Diese Einschätzung greift allerdings etwas zu kurz: Die Vielzahl der Avatar-Formen, die in SL möglich sind, macht eine klare Unterscheidung in erwachsene oder minderjährige Figuren so gut wie unmöglich. Eine ganze Gruppe von SL-Nutzern hüllt sich in der virtuellen Welt beispielsweise in zwergenhaft kleine Spielfiguren - die sogenannten "Tinies" sind aber nicht Kindern nachempfunden, sondern entsprechen eher winzigen Fabelwesen. Andererseits gibt es Erwachsene, die sich in durchaus kommerzieller Absicht Kinder-Avatare zulegen: Wer bereit ist, sich mit Pädophilen auf entsprechende Rollenspiele einzulassen, kann sich dafür in SL in der Spielwährung Lindendollar entlohnen lassen - und die sind frei konvertierbar in echte US-Dollars.

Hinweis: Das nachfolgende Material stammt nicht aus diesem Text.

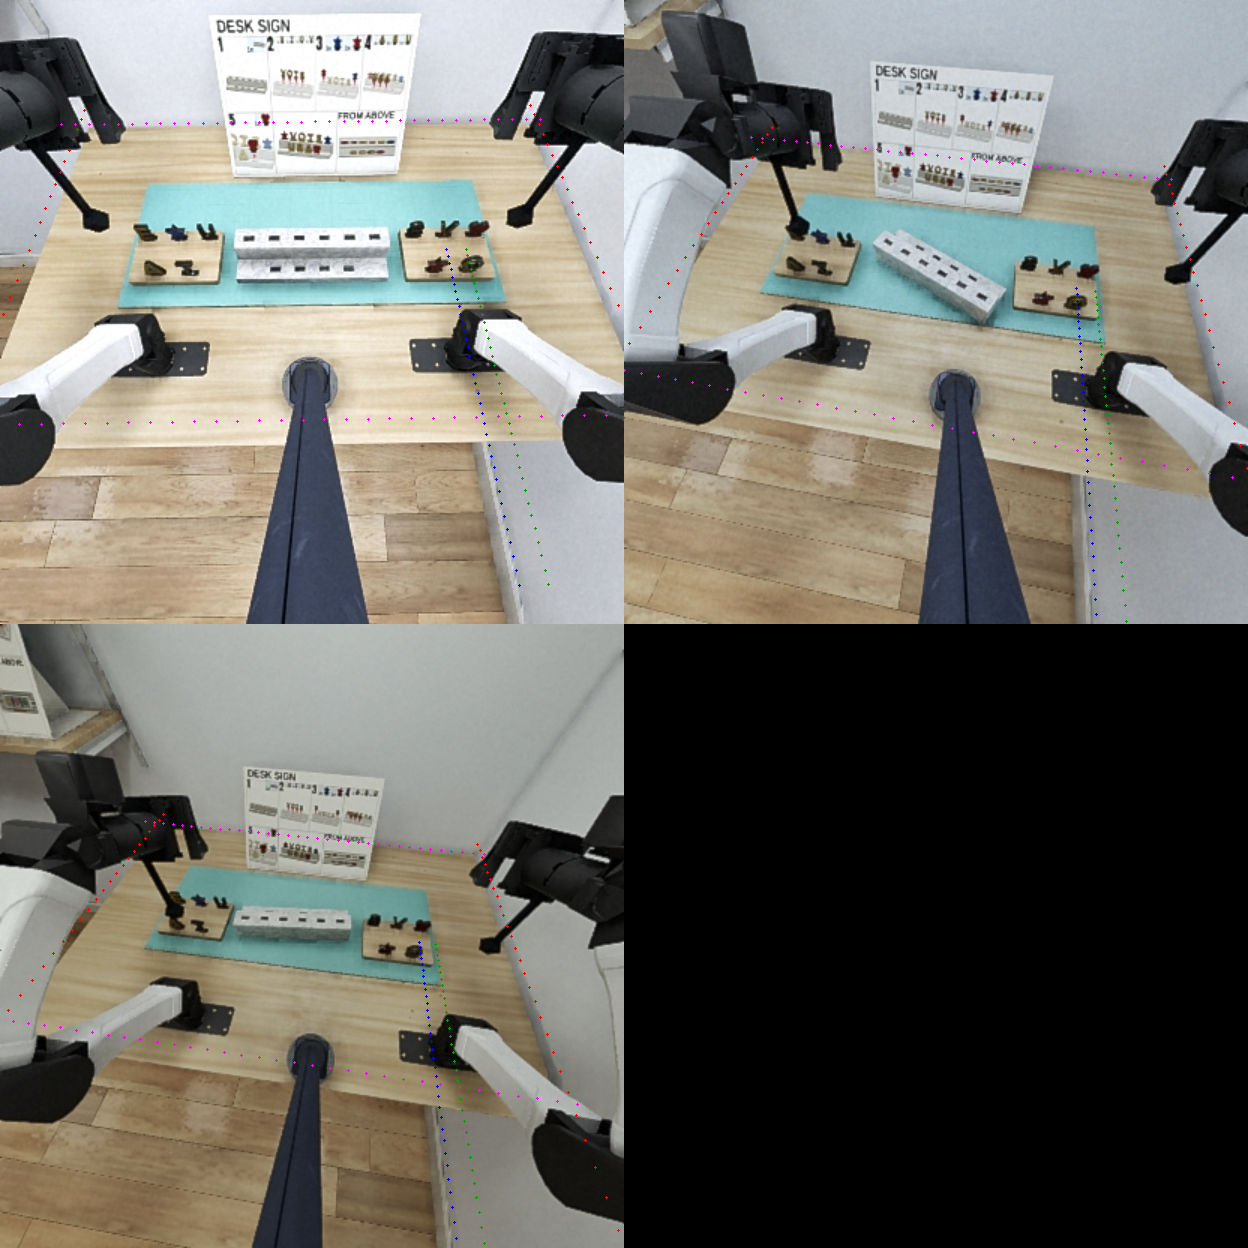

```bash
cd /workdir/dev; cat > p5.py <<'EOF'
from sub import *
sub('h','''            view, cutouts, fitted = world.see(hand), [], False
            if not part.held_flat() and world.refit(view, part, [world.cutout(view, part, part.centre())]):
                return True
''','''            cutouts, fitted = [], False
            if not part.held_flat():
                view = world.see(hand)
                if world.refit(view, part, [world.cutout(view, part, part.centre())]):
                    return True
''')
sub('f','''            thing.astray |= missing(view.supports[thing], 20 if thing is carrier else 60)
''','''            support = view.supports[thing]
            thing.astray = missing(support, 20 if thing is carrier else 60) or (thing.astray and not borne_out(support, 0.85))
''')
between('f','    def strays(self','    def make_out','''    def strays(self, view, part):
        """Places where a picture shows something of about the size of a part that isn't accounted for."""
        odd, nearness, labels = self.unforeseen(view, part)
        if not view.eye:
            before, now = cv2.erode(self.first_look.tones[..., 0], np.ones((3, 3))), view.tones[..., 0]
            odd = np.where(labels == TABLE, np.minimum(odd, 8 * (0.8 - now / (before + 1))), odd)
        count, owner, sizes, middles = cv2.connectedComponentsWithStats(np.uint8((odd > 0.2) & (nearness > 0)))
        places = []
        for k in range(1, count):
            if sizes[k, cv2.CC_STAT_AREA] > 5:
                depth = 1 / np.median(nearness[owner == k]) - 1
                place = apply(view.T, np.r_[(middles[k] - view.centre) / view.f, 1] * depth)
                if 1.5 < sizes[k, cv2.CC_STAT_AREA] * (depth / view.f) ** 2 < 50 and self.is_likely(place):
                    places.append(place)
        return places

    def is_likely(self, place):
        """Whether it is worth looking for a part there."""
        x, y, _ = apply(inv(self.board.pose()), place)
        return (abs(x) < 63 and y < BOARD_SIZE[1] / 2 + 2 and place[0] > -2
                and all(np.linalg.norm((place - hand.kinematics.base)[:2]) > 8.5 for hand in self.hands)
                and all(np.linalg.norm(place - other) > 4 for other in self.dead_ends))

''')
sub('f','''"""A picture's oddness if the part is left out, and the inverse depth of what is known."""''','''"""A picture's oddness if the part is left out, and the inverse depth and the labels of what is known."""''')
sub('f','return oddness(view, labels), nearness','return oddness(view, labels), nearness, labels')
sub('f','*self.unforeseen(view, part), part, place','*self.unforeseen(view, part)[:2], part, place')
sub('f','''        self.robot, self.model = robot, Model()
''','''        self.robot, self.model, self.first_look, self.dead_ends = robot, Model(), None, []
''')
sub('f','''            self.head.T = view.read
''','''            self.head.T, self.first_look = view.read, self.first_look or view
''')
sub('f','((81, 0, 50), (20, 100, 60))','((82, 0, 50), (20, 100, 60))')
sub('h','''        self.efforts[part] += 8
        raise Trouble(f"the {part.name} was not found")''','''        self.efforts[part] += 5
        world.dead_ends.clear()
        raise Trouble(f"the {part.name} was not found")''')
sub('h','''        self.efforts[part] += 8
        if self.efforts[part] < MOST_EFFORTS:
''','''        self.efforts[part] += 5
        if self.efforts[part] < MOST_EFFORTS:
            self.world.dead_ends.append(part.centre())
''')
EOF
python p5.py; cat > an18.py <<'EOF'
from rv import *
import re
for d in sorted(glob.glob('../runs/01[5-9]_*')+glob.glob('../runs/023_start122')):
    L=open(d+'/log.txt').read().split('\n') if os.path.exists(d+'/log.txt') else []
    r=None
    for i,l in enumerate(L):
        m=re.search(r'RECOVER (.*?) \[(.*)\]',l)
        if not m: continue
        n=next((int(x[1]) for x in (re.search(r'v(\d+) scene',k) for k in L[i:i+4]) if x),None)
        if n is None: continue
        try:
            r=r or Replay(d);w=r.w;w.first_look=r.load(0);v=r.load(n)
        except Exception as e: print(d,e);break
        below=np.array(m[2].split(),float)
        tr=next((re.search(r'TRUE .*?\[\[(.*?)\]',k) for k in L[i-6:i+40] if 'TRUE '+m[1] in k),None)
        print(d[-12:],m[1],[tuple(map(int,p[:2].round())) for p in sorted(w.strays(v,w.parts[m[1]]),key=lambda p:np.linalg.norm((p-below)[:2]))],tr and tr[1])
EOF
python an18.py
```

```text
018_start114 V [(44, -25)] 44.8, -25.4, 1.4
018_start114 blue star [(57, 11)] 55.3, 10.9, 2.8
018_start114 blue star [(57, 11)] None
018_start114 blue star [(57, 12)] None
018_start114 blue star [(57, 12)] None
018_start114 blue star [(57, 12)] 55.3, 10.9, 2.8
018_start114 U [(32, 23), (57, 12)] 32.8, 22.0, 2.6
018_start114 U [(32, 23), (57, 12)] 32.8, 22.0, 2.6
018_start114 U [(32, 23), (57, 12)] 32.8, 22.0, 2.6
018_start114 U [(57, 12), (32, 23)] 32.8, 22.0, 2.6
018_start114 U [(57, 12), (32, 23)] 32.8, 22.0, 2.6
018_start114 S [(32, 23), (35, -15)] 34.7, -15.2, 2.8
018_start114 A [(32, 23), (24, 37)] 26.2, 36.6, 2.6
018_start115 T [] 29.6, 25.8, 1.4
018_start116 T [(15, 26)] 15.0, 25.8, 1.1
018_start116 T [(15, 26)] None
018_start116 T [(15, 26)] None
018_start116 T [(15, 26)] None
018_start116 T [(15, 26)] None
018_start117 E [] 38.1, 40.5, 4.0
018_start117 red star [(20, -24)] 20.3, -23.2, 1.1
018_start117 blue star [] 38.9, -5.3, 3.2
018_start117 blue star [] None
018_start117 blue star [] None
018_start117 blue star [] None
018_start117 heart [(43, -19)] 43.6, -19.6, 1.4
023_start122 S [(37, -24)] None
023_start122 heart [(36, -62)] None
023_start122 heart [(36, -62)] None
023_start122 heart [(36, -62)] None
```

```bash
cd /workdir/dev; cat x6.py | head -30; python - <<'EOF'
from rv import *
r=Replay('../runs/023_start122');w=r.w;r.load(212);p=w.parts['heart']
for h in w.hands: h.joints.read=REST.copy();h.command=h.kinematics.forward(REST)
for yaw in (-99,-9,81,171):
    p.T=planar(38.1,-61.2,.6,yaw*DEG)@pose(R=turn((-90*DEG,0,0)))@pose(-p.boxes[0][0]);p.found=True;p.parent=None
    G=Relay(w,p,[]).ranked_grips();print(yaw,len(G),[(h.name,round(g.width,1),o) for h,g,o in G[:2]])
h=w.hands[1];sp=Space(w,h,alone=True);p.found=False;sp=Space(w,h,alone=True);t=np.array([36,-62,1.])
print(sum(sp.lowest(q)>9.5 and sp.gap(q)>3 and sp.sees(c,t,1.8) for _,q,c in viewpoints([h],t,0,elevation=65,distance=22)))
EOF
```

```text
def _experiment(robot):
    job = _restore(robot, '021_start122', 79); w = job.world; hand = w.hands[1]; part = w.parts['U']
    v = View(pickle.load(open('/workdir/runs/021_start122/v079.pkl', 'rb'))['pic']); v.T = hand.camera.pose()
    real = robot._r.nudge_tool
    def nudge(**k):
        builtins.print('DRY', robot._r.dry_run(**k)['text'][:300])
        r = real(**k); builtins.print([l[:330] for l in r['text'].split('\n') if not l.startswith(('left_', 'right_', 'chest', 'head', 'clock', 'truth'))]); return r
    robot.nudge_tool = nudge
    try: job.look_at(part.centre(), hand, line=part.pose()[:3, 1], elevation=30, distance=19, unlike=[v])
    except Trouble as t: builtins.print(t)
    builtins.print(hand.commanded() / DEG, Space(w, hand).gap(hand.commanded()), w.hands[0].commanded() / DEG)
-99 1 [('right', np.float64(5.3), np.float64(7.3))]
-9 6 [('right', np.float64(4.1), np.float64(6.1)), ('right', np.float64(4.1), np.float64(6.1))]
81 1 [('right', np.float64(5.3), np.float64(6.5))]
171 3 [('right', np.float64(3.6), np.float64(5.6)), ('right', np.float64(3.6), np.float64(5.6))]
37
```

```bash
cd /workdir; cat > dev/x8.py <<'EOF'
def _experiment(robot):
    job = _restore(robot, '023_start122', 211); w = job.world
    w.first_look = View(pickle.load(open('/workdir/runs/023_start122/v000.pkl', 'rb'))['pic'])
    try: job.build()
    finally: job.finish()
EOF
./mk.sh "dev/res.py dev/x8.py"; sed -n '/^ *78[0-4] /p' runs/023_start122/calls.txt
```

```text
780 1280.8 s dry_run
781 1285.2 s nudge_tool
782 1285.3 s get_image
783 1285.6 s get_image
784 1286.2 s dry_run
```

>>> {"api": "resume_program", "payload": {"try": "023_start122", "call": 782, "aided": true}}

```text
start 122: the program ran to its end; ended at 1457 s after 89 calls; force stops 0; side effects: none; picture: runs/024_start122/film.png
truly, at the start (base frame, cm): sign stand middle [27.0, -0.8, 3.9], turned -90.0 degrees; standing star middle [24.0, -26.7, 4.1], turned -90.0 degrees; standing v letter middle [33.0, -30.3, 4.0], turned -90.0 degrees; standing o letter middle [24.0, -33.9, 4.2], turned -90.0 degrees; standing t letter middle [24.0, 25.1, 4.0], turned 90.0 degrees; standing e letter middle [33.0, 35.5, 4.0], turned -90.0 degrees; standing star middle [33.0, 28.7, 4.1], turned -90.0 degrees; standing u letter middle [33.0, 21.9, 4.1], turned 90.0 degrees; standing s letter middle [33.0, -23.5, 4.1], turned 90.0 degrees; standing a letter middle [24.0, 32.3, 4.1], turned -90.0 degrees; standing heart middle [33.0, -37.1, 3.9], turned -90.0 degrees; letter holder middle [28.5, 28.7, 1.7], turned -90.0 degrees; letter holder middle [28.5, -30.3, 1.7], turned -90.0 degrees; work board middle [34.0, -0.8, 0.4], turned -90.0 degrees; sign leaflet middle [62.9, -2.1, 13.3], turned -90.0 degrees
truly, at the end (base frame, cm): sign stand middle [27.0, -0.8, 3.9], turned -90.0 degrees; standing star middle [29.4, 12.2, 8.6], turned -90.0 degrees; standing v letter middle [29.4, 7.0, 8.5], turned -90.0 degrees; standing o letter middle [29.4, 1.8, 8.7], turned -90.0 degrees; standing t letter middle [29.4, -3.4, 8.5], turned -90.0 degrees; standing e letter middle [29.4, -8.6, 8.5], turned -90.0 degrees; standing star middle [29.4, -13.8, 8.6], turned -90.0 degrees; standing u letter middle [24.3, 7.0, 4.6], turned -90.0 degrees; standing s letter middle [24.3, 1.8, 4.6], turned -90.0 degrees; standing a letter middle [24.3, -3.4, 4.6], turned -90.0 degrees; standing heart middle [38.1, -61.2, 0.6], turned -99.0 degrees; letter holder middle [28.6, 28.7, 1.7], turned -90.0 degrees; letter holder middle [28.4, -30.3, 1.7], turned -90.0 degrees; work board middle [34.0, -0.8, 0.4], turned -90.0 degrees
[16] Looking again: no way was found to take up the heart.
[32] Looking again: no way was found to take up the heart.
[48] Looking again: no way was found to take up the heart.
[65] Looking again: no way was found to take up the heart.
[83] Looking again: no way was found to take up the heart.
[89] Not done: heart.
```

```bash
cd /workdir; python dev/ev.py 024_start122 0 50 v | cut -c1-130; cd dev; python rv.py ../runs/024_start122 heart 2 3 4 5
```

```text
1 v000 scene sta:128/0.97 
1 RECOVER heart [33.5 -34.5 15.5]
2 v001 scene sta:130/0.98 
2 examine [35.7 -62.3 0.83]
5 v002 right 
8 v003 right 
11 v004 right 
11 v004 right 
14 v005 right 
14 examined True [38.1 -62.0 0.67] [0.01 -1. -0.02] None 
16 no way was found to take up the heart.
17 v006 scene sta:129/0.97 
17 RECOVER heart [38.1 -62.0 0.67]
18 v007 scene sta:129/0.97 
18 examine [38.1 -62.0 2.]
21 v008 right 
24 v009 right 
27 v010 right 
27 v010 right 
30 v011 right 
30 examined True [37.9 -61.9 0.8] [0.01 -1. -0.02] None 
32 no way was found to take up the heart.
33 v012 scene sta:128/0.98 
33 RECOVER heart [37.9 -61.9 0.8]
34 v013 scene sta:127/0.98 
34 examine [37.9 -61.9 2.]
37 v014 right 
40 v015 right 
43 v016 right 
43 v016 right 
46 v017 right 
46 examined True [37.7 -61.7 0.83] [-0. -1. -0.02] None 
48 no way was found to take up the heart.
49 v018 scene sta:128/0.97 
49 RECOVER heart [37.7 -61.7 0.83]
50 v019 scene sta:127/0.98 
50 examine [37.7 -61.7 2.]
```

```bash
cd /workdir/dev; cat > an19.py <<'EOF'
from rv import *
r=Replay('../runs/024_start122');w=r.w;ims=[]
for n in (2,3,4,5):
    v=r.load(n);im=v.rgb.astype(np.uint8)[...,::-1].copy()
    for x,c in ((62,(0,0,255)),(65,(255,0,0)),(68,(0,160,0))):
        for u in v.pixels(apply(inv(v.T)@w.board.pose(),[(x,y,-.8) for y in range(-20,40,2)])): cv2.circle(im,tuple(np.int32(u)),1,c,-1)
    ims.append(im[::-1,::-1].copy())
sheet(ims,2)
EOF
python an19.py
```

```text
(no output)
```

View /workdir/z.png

Virtuelle Haut ohne Geschlechtsteile
Das Problem der Kinder-Avatare dürfte für Linden Lab also nicht leicht aus der Welt zu schaffen sein. Zudem gibt auch Spieler, die ganz legitim und ohne sexuelle Hintergedanken Kinderfiguren darstellen. Sogar Adoptionsagenturen gibt es, die einsamen Menschen ein virtuelles Familienleben ermöglichen sollen - ganz im Sinne der "Alles ist möglich"-Philosophie der Betreiber. Eine ganze Reihe von virtuellen Ladengeschäften verkauft "Skins", also virtuelle Haut, die Avatare realistischer aussehen lassen sollen. Auch Skins, die wie Minderjährige aussehen, sind vielerorts im Angebot - oft aber mit dem Vermerk, dass die virtuelle Haut ohne Geschlechtsteile geliefert wird.
Auch Kinderkleidung, Spielplätze und virtuelle Kindergärten gibt es in der virtuellen Welt - obwohl offiziell nur Volljährige einen Zugang zu SL haben dürfen. Für Minderjährige gibt es ein eigenes "Teen Grid", eine jugendfreie Version von SL, in der es auch keine Möglichkeit zum virtuellen Sex gibt. Wo in der Erwachsenen-Version die Grenze zwischen harmlosem Unsinn und echter Perversion verläuft, ist oft sehr schwer auszumachen.